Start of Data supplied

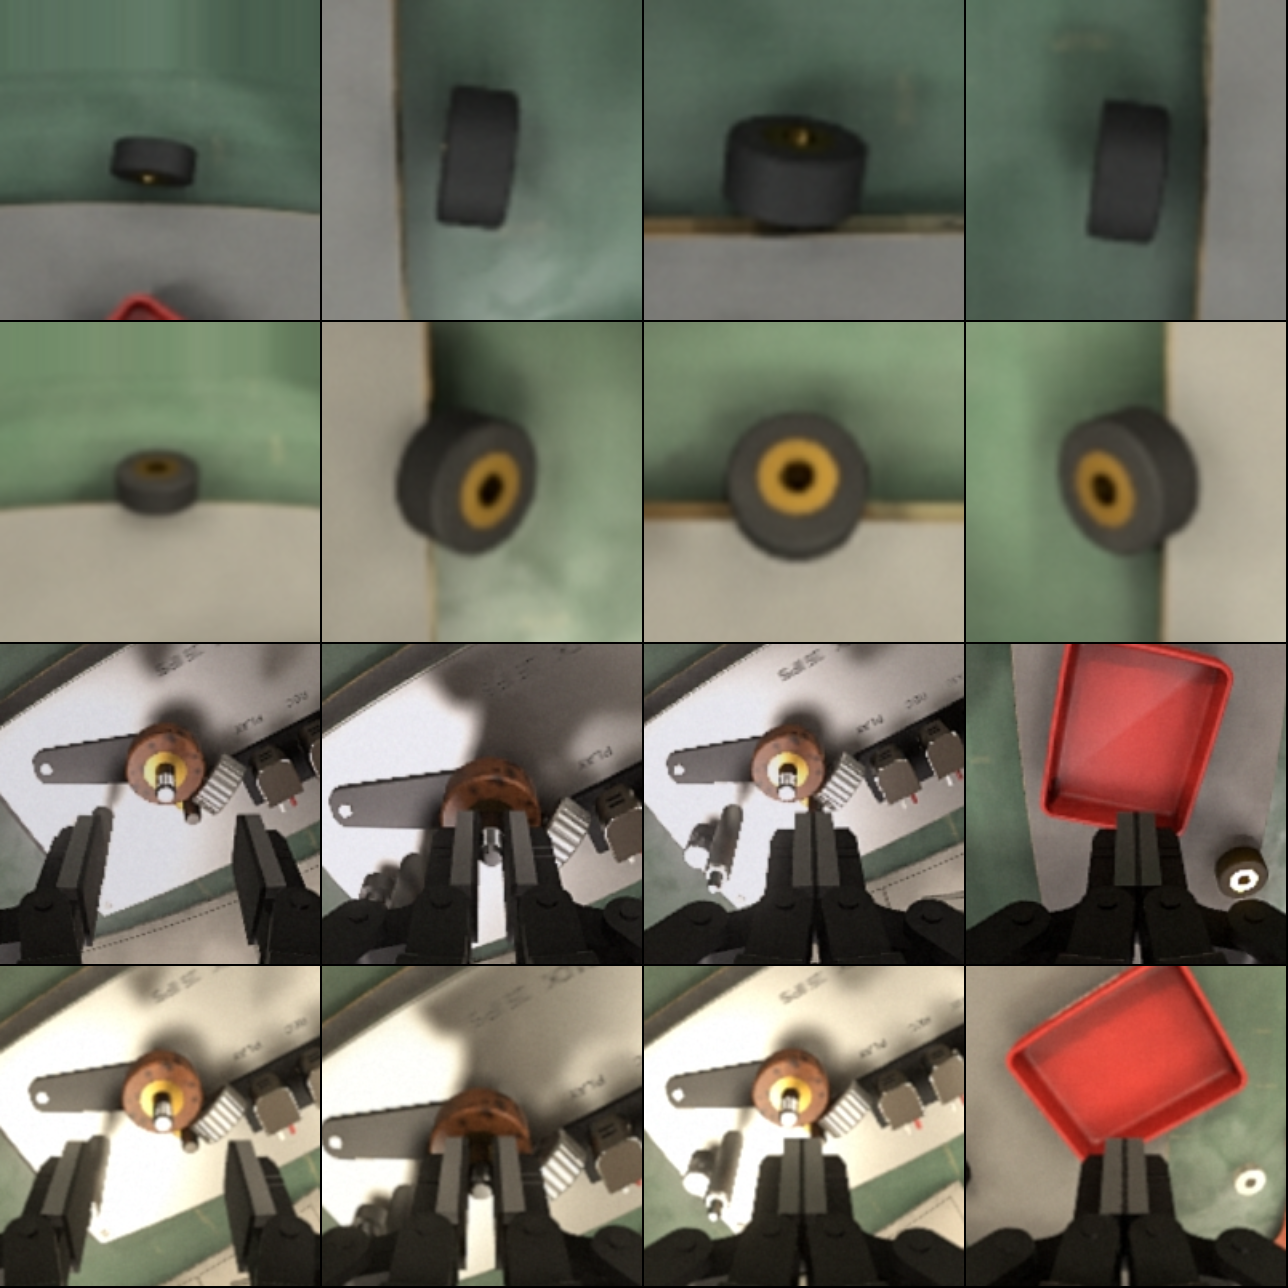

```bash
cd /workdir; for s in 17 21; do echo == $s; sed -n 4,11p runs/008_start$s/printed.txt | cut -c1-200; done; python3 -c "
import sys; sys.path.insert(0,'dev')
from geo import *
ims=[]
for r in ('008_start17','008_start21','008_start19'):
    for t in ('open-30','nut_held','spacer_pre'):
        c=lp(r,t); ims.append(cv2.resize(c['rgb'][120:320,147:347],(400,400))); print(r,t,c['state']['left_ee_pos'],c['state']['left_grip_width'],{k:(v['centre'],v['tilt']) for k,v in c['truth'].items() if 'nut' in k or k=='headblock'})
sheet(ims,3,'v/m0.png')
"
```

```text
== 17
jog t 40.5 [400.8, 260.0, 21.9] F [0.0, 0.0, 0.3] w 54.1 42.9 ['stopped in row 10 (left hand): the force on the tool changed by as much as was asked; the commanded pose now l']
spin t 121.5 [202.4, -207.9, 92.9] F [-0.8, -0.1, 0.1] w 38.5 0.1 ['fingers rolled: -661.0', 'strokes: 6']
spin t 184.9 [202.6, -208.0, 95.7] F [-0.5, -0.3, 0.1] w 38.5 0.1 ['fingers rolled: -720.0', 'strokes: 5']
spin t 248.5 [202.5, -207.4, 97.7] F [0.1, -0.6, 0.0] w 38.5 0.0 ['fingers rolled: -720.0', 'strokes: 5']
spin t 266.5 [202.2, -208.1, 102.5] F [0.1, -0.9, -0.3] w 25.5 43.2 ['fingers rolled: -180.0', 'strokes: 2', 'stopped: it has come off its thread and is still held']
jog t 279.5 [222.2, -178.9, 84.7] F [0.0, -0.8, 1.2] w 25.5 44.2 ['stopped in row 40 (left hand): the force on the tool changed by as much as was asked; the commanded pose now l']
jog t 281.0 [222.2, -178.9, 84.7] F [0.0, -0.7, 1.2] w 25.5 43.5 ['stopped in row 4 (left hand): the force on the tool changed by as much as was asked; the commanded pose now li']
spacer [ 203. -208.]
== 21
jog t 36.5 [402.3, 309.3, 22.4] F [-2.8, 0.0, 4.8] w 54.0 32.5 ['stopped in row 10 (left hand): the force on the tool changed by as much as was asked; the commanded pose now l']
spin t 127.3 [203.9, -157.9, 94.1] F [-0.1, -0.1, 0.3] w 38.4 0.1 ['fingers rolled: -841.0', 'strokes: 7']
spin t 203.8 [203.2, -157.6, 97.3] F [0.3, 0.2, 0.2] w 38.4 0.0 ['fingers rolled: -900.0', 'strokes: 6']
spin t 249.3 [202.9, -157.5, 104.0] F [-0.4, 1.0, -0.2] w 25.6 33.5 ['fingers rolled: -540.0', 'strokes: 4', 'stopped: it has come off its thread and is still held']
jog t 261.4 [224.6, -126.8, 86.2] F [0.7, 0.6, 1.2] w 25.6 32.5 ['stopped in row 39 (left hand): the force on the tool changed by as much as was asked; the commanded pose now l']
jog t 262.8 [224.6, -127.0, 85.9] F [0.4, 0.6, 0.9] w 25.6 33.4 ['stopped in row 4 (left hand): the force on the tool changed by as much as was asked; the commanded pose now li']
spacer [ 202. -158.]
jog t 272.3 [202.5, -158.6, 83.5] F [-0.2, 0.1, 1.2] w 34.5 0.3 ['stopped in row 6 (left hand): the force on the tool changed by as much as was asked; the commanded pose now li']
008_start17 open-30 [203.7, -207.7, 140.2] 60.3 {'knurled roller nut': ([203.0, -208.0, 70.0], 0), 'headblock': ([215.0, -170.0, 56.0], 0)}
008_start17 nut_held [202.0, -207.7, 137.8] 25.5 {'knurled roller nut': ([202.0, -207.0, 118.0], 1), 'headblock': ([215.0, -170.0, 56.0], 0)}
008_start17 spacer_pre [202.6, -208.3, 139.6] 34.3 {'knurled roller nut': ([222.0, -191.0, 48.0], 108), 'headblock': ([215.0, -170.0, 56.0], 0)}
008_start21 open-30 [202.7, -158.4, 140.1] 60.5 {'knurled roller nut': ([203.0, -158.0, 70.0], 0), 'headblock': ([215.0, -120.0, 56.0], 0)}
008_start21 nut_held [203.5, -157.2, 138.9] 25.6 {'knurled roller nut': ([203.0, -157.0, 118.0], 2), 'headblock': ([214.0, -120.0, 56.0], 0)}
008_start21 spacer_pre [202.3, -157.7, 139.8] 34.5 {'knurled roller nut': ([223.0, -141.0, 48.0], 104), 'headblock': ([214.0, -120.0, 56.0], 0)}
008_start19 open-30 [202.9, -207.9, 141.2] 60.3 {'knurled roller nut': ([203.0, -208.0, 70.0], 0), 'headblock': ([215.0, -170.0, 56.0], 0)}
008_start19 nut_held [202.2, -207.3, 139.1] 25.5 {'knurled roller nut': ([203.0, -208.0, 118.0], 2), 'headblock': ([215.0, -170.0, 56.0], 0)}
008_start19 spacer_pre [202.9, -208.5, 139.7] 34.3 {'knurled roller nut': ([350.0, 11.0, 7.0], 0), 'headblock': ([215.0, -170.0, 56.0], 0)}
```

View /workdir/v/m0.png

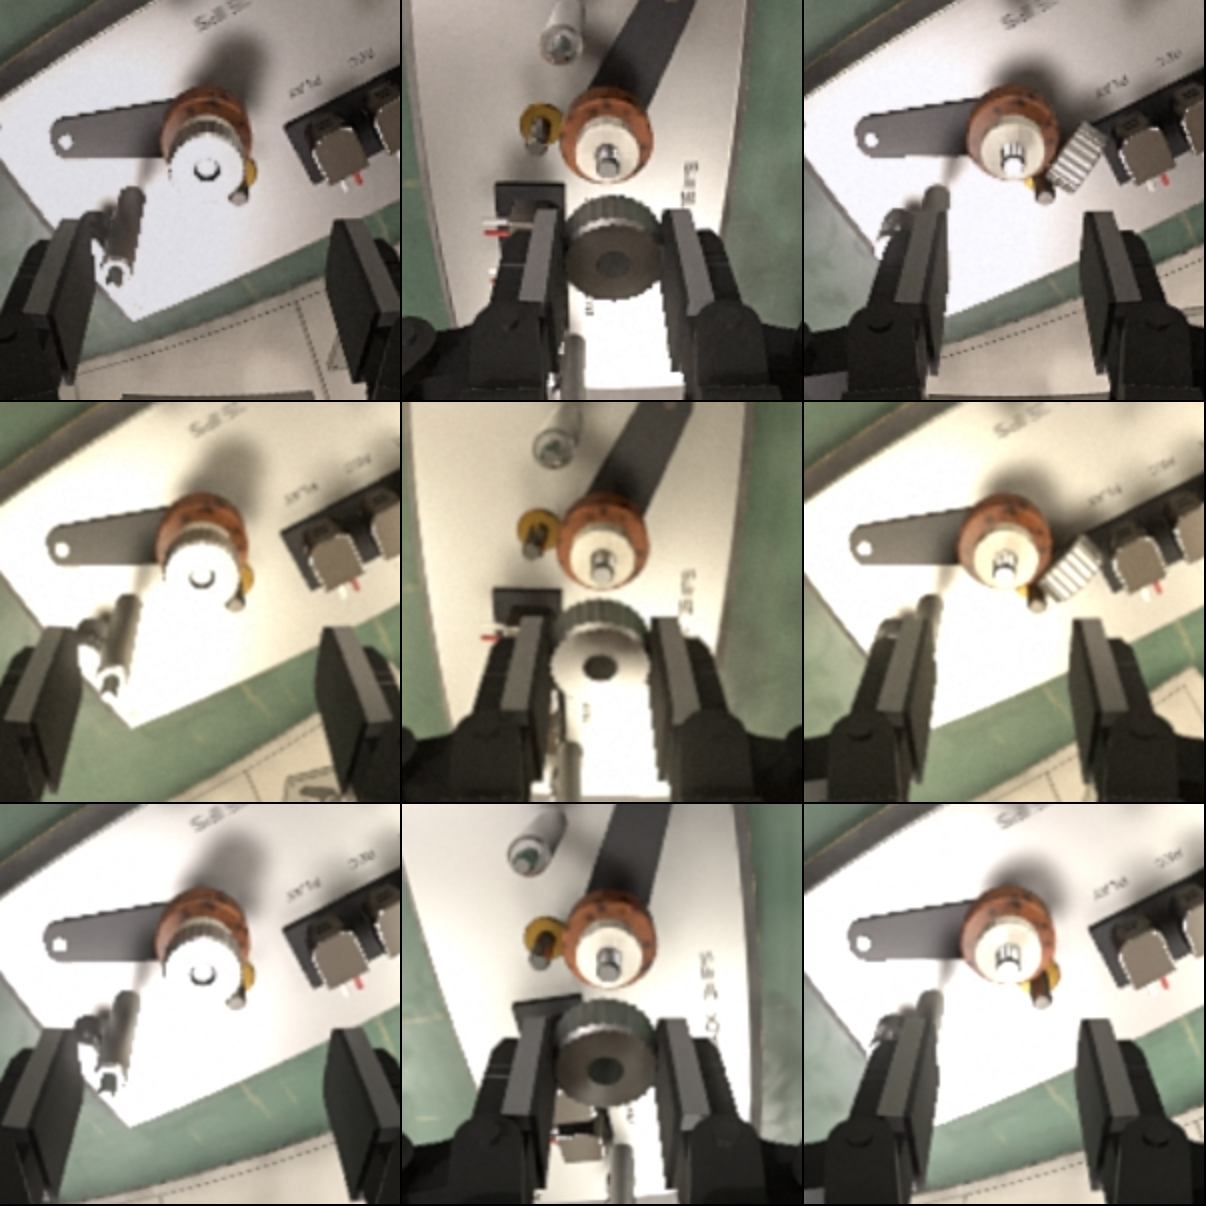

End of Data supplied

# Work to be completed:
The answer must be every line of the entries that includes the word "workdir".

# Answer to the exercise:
cd /workdir; for s in 17 21; do echo == $s; sed -n 4,11p runs/008_start$s/printed.txt | cut -c1-200; done; python3 -c "
View /workdir/v/m0.png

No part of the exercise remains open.